On the date of trial, the defendant introduced a signed declaration under penalty of perjury from Paul Turley (Turley Statement) indicating: (1) Dr. Uwaydah owned and controlled many companies and properties, including Firstline, even though other individuals were listed as the owners or they were supposedly corporations with managing board members; (2) this was all done intentionally so that Dr. Uwaydah could hide his ownership and his control from creditors, insurance investigators, government agencies and law enforcement; and (3) Dr. Uwaydah exercised absolute control over many companies, which included Firstline.

The WCAB found the Turley Statement admissible because it was not created until after the settlement conference. It also found that the statement established prima-facie grounds to impose an LC 4615 stay against Firstline's liens. But because the lien claimant was not served with the Turley Statement until the day before trial, the WCAB found that Firstline did not have sufficient notice or opportunity to rebut the Turley Statement. The matter was remanded to the trial level for further proceedings.

Villanueva's holding that control may be established by showing that a criminally charged provider had de facto ownership or control of an entity goes beyond the definition of "control" in LC 139.21(a)(3). The WCAB obviously felt it was necessary to stay liens when providers intentionally tried to hide their control of an entity in order to avoid consequences from law enforcement. It did not believe that criminally charged providers should be shielded from LC 4615 by their illegal efforts to conceal their control over an entity.

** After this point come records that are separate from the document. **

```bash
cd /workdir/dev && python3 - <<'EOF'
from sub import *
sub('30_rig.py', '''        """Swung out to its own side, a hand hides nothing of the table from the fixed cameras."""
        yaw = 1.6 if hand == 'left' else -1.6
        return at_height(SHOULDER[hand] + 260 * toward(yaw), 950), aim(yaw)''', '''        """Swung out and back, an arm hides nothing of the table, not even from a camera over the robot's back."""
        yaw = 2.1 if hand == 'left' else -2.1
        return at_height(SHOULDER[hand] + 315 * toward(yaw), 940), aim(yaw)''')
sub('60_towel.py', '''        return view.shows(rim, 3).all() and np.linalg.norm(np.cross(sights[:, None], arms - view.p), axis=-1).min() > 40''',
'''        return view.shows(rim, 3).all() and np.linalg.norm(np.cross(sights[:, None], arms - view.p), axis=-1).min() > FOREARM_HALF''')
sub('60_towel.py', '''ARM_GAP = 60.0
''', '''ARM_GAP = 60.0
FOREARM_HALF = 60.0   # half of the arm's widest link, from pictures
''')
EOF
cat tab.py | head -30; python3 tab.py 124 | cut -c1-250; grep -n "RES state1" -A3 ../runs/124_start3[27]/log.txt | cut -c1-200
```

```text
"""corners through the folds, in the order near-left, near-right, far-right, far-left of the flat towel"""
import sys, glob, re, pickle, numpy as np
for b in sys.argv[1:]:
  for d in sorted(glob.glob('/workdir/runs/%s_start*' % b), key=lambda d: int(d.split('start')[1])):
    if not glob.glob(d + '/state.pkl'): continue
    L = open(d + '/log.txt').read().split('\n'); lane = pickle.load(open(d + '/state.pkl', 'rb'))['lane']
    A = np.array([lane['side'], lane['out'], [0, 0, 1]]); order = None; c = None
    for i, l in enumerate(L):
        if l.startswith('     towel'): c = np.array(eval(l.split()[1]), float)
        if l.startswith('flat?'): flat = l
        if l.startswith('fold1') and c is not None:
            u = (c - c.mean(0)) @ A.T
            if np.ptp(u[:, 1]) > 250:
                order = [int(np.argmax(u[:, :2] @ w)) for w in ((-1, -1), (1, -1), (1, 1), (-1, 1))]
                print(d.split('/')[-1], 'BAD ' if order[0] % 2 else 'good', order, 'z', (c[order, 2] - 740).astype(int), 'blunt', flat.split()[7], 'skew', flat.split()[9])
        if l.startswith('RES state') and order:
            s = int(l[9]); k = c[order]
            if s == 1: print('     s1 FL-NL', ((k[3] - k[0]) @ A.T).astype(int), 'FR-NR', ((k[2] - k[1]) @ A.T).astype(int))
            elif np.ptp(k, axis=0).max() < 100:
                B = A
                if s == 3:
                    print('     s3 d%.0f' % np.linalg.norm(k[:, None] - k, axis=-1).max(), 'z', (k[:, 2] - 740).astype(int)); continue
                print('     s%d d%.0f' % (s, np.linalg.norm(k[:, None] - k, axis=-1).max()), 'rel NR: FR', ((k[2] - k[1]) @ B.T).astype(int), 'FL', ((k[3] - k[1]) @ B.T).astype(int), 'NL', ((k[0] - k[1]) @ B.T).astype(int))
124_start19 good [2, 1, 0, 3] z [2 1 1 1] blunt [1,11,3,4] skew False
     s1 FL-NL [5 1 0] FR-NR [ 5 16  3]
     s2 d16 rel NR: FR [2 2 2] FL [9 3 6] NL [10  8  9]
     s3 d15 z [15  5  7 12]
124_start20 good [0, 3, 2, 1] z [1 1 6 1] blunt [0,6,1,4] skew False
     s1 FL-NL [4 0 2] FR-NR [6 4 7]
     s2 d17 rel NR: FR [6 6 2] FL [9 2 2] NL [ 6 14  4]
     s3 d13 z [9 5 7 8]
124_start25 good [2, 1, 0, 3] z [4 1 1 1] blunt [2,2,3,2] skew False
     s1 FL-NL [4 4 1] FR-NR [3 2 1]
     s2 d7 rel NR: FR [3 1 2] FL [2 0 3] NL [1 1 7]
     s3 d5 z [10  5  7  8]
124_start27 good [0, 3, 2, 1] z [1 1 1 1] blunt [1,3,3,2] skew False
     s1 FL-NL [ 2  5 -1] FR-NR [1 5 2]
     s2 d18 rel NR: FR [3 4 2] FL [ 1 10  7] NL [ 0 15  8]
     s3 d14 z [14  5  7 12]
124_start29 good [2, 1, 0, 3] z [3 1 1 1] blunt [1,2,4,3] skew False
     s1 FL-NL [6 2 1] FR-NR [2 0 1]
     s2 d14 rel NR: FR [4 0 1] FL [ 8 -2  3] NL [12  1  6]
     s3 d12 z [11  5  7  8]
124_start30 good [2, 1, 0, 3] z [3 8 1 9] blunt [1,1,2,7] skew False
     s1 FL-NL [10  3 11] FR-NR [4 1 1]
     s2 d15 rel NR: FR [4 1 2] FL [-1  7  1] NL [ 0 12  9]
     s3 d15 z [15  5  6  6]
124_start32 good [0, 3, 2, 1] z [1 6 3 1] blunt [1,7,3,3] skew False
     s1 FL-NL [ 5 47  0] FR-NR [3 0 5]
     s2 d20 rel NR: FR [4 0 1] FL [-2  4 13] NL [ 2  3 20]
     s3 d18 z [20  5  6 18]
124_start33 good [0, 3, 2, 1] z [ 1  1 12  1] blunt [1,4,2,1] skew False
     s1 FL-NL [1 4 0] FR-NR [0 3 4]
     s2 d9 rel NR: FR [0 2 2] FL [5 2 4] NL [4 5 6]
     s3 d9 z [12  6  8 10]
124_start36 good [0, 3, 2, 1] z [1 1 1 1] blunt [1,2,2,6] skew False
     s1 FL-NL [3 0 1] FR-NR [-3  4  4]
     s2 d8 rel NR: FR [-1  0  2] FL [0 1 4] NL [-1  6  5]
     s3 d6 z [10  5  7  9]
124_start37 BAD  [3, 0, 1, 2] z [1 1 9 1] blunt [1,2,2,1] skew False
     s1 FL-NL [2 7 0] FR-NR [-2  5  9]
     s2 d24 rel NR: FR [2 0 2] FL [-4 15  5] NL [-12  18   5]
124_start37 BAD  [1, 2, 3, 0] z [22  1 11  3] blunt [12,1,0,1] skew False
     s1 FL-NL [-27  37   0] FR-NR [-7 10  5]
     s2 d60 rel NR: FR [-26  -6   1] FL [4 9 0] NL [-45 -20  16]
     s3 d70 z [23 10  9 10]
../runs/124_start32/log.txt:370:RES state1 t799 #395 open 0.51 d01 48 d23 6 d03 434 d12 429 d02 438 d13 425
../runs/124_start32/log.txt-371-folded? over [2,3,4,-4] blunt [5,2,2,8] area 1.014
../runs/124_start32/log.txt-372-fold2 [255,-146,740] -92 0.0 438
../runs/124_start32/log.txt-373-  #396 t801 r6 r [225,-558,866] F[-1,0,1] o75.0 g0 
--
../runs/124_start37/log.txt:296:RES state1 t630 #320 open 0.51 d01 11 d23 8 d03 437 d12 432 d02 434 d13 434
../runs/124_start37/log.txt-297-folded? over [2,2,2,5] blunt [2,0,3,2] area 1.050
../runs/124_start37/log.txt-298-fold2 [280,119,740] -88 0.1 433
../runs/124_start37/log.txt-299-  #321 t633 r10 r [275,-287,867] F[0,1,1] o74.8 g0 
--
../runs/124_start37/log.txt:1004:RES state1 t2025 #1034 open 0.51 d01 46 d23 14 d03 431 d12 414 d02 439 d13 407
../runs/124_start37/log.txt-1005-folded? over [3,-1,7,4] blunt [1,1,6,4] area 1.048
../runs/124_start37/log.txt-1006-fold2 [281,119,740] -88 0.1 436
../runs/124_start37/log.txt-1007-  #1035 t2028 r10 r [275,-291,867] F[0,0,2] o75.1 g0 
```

Villanueva doesn't necessarily make it easier for defendants to prove that an entity is controlled by a criminally charged provider. In that case, the defendant obtained a statement from Paul Turley that was made as part of a plea arrangement in a criminal case. It is difficult to imagine insurers and claims administrators normally being able to obtain such evidence on their own.

Nevertheless, if such evidence is obtained by a defendant, Villanueva requires it to be considered in determining whether an entity is controlled by a criminally charged provider, and thus whether the entity's liens should be stayed pursuant to LC 4615.

 

  1.  See e.g., Enciso v. Toys "R" Us (2017) 82 CCC 1059 (panel decision).
  2.  See https://www.dir.ca.gov/Fraud_Prevention/List-of-ERNs-with-4615-DWC-Proceeding-Status.pdf.
  3.  See e.g., Ayala v. Santa Monica Beach Club, 2018 Cal. Wrk. Comp. P.D. LEXIS 567; Sanchez v. A to Z Home Repair, Inc., 2018 Cal. Wrk. Comp. P.D. LEXIS 51.